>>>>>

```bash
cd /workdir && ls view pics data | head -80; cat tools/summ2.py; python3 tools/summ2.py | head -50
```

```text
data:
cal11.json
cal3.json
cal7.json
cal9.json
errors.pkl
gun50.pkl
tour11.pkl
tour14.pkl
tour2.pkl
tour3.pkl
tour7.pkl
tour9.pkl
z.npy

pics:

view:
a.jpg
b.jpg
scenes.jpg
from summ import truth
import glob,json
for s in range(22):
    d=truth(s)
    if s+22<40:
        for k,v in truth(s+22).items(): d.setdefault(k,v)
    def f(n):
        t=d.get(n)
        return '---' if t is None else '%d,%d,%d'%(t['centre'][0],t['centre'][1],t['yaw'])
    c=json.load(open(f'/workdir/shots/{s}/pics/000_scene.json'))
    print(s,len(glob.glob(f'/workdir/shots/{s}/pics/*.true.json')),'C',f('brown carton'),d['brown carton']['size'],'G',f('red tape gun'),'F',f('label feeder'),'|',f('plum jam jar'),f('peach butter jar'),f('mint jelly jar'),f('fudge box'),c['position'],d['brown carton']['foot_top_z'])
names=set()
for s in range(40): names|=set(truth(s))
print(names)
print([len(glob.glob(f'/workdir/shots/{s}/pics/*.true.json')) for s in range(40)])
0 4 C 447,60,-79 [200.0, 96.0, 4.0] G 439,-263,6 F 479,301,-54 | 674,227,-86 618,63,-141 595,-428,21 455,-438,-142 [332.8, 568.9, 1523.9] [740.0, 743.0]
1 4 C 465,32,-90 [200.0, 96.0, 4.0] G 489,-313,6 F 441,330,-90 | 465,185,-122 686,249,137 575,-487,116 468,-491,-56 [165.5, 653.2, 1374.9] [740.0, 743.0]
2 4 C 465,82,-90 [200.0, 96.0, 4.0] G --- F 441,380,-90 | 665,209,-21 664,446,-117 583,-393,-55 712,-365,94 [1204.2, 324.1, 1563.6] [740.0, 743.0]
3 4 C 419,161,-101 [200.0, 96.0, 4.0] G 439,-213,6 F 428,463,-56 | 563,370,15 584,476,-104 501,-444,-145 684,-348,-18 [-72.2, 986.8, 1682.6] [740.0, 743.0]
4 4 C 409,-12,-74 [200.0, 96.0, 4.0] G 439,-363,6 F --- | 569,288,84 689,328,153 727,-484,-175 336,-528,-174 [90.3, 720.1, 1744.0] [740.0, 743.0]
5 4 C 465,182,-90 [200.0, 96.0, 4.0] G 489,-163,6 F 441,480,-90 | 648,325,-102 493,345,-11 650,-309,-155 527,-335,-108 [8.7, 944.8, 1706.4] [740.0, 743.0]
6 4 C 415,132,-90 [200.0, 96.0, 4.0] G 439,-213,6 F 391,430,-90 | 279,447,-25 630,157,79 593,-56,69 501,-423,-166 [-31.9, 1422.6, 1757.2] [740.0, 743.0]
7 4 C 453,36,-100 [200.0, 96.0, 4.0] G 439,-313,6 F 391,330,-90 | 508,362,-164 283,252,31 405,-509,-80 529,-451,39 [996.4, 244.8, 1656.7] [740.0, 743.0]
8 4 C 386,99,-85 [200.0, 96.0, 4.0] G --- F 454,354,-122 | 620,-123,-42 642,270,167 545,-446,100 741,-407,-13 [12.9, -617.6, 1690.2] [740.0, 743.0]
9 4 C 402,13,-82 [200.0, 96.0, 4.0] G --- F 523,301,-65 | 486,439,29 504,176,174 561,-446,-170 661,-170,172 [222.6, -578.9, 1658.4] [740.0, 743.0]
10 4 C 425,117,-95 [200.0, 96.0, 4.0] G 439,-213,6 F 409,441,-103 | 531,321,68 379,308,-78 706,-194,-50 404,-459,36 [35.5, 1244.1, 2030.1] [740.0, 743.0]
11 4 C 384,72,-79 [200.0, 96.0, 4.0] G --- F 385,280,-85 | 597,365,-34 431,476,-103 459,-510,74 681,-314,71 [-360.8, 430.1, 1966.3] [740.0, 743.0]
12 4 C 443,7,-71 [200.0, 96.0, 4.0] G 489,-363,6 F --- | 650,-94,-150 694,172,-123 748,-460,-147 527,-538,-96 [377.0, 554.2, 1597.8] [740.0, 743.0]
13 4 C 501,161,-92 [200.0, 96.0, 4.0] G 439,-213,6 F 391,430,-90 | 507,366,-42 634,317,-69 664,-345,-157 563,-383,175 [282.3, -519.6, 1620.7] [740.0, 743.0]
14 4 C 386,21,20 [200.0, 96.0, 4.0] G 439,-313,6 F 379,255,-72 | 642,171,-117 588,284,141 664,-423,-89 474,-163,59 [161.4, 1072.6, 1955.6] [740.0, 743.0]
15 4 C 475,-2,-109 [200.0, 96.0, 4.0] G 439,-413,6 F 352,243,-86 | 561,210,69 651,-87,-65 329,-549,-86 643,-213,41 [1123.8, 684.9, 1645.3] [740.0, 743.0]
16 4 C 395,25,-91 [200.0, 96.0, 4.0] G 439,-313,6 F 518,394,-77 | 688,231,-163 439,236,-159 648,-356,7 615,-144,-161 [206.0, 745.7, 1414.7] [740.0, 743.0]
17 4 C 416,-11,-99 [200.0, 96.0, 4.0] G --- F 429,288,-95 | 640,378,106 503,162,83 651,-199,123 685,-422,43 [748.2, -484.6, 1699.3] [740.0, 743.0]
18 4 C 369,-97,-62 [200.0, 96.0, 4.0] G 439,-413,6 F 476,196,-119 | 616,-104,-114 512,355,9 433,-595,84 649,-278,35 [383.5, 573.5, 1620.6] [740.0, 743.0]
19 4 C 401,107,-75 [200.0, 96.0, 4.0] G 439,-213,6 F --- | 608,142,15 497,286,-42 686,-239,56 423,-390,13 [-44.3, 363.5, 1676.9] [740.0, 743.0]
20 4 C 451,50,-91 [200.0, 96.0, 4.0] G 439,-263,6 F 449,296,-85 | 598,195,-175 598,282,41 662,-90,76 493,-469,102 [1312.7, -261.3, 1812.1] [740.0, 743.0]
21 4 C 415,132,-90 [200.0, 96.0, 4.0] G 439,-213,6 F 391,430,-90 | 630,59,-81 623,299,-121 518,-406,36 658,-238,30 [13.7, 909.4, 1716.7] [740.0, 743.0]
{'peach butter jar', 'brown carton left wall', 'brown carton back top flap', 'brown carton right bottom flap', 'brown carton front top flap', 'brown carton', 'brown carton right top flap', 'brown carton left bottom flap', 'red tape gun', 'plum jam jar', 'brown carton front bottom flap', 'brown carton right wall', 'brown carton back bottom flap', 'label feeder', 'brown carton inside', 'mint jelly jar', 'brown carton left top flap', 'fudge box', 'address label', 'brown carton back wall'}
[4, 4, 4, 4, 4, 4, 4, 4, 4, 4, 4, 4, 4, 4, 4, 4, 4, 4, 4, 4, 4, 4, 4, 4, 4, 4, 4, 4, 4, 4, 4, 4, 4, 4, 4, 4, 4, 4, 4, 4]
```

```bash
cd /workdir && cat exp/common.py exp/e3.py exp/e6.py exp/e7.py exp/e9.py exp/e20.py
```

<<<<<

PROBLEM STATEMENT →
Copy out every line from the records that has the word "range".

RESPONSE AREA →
for s in range(22):
for s in range(40): names|=set(truth(s))
print([len(glob.glob(f'/workdir/shots/{s}/pics/*.true.json')) for s in range(40)])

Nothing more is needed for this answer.